Amazon accepts Kindle Fire will be rooted

Rob Moir
Thumb Down

Actually you're comparing the cost of the ad supported model in the states to the non-add supported model we're getting here.

But do carry on, why let facts get in the way of your opinion?

HP dumps Apotheker for Whitman

Rob Moir

I know what you mean. She may turn out to be fantastic for the job, and I hope so because they need some stability there, but the idea that she once purchased a lot of computers on, i mean for Ebay isn't much of a justification.

Maybe she'll buy skype from MS. How is HP's comms portfolio?

Malware burrows deep into computer BIOS to escape AV

Rob Moir
Alert

CIH and the BIOS

Just to be clear, CIH didn't attempt to "infect" a computer's BIOS, just trash it.

This might sound like "much the same thing" to some people, but in reality its very difficult. Being able to infect the computer firmware with code that will execute and infect files on the hard disk at each boot has always been one of the virus "holy grails".

Microsoft cites 'security' for TechNet suspension

Rob Moir

ranting

Sounds more like another reason for a Linux fanatic to rant about how evil windows is to me. It isn't like your complaint has any relationship with the article.

Help! My Exchange server just rebooted

Rob Moir

Fair enough

but as a point of interest, I've had the exact same amount of problems with exchange corruption.

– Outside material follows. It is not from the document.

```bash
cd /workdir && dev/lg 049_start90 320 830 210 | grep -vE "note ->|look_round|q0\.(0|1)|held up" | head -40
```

The point, from my experience, is not that exchange is especially unreliable or prone to corruption but that no matter what product you prefer, no matter how carefully you set it up and manage it, sooner or later weird crap can and will happen.

Firefox web 3D engine fosters image theft bug

Rob Moir

Read the article carefully

Microsoft didn't find the vulnerabilites - they produced a "general" report suggesting the tech would be vulnerable. Someone else found the actual vulnerabilities.